В студенческие годы Сабина жила в общежитии. Уже ранним утром первого мая всем полагалось отправляться на место сбора демонстрантов. А чтобы никому не повадно было отлынивать, студенты-активисты прочесывали опустевшее здание. Поэтому Сабина пряталась в туалете, и лишь когда все уходили, пробиралась в свою комнату. Наступала такая тишина, о какой она и не мечтала. Только издали доносилась походная музыка. Ей казалось, что она прячется в раковине, а издали шумит море враждебного мира.
Спустя год, другой, после того как покинула Чехию, она по чистой случайности оказалась в Париже как раз в годовщину русского вторжения. В городе проходила манифестация протеста, и она не могла устоять перед тем, чтобы не принять в ней участия. Молодые французы поднимали кулаки и выкрикивали лозунги против советского империализма. Эти лозунги нравились ей, но вдруг она с удивлением обнаружила, что не в состоянии выкрикивать их купно со всеми. Она смогла выдержать среди демонстрантов не больше нескольких минут.

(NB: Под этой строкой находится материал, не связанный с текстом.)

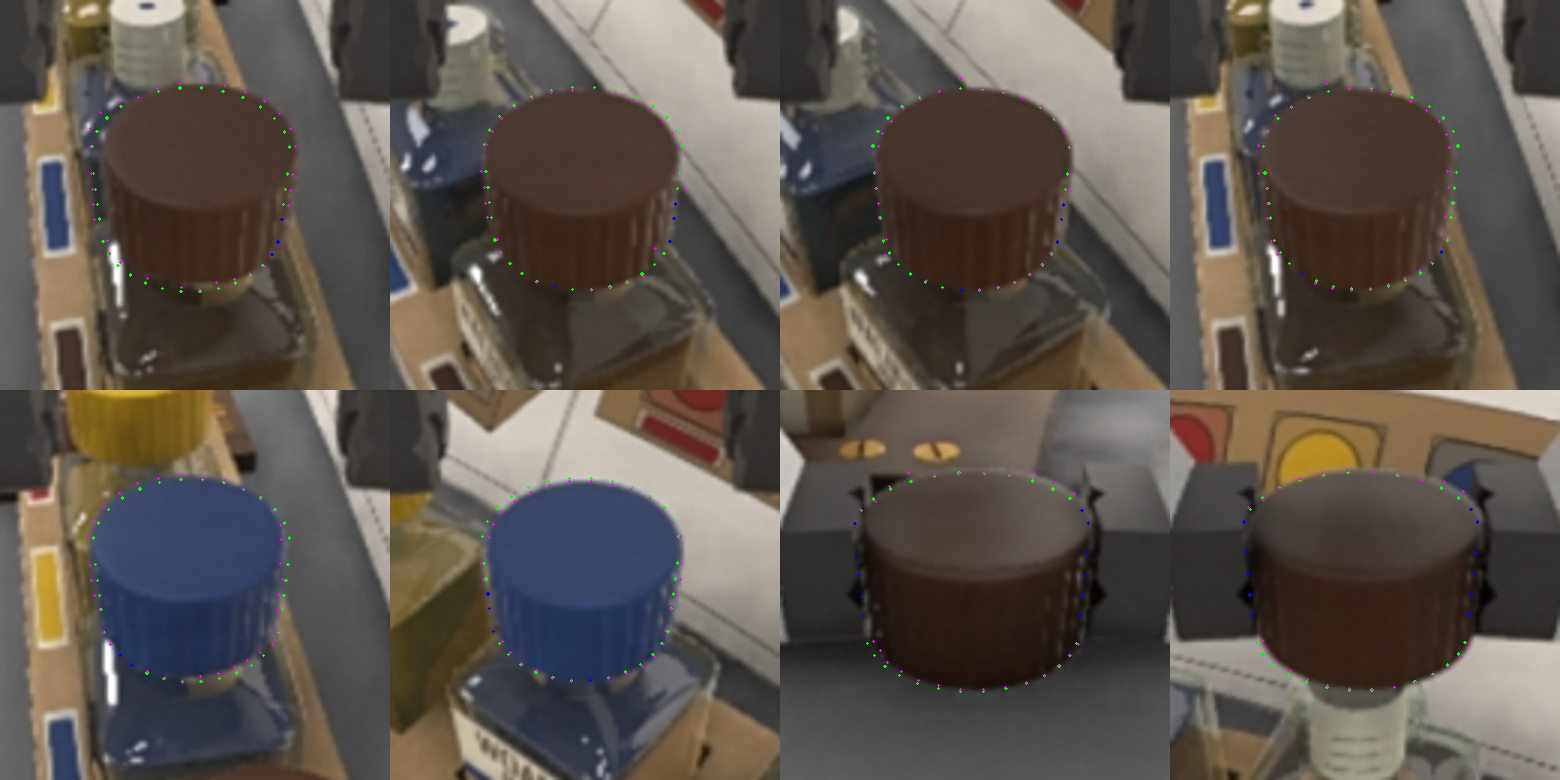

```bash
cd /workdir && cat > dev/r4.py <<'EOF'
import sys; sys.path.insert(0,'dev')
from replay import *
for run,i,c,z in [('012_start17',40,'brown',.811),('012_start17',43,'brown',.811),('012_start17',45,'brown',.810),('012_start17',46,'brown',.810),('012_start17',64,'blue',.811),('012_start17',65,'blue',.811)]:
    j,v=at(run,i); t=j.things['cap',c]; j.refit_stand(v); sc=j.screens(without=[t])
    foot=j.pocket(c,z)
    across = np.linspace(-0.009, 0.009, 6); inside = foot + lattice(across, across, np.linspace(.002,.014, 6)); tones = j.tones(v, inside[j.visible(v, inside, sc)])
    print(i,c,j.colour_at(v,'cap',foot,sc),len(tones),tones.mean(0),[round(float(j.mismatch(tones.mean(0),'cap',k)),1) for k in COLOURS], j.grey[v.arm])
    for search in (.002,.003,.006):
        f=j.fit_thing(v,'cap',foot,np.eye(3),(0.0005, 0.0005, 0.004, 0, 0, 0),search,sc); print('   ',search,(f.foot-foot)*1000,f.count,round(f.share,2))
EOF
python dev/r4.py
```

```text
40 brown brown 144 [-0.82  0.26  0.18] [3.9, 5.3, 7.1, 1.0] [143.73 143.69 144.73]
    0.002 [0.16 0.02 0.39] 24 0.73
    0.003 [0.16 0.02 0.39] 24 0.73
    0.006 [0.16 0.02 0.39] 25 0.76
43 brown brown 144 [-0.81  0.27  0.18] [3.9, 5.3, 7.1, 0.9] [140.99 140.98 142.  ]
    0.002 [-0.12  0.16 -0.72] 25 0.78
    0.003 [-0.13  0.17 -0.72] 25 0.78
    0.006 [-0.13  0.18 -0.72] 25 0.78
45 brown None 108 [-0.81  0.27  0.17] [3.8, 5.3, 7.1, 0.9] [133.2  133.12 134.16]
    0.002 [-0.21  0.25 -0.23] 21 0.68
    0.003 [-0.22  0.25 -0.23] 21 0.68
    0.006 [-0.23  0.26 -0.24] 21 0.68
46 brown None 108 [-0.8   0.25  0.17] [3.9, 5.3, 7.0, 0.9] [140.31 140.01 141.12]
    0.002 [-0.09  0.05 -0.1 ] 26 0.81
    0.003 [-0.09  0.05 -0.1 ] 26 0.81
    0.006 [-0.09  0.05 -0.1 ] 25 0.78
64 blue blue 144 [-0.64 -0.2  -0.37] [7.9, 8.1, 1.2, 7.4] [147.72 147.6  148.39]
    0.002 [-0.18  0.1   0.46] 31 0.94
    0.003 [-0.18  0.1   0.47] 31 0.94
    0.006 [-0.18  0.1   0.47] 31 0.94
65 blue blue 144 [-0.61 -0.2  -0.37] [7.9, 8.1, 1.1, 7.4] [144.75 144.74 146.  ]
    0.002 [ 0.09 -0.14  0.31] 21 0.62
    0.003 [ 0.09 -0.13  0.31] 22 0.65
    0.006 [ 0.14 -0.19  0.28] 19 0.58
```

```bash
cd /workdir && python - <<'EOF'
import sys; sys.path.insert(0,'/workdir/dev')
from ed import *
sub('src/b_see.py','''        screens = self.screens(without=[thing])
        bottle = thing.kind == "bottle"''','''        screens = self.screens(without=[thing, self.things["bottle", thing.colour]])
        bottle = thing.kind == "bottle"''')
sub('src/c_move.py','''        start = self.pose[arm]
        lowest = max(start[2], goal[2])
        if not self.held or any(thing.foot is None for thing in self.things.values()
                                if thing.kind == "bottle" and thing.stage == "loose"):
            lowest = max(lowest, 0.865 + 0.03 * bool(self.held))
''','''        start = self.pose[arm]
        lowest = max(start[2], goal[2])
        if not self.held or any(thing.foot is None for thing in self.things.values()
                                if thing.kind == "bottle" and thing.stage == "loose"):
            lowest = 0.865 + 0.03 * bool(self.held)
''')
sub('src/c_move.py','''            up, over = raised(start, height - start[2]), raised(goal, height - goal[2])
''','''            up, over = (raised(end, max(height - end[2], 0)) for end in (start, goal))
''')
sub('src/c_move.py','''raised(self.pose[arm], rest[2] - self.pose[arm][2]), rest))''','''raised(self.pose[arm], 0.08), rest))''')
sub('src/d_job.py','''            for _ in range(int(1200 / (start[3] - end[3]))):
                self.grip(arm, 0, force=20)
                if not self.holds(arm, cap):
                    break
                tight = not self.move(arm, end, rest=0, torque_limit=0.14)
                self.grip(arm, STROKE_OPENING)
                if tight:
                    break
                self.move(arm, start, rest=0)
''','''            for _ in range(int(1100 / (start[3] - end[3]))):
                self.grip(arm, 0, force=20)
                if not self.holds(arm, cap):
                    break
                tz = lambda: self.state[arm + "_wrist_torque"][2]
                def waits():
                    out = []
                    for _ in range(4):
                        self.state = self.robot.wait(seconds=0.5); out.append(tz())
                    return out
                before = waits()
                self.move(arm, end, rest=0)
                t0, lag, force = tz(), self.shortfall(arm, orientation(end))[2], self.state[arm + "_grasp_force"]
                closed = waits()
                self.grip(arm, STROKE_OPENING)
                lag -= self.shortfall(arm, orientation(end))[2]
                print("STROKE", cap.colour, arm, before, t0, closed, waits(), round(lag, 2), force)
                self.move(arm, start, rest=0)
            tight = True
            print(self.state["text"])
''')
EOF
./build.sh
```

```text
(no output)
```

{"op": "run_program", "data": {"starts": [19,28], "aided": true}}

Когда она поделилась своими переживаниями с французскими друзьями, они удивились: “Выходит, ты не хочешь бороться против оккупации твоей родины?” Ей хотелось сказать им, что за коммунизмом, фашизмом, за всеми оккупациями и вторжениями скрывается самое основное и всеобъемлющее зло; образом этого зла для нее навсегда стала марширующая демонстрация людей, вскидывающих руки и выкрикивающих в унисон одинаковые слоги. Но она знала, что не сумела бы это им объяснить. Смешавшись, она перевела разговор на другую тему.
Красота Нью-Йорка
Они бродили но Нью-Йорку часами; с каждым шагом менялись картины, словно они шли извилистой тропой по увлекательной горной местности — преклонив колени посреди дороги, молился юноша, чуть в сторонке, опершись о дерево, дремала прекрасная негритянка, мужчина в черной паре, пересекая улицу, широкими жестами дирижировал невидимым оркестром, в фонтане била вода, а вокруг сидели строительные рабочие и обедали. Железные лесенки карабкались по фасадам безобразных домов красного кирпича, но дома были столь безобразны, что казались прекрасными; по соседству с ними стоял огромный стеклянный небоскреб, и за ним еще один небоскреб, на крыше которого был построен арабский дворец с башенками, галереями и позолоченными столбами.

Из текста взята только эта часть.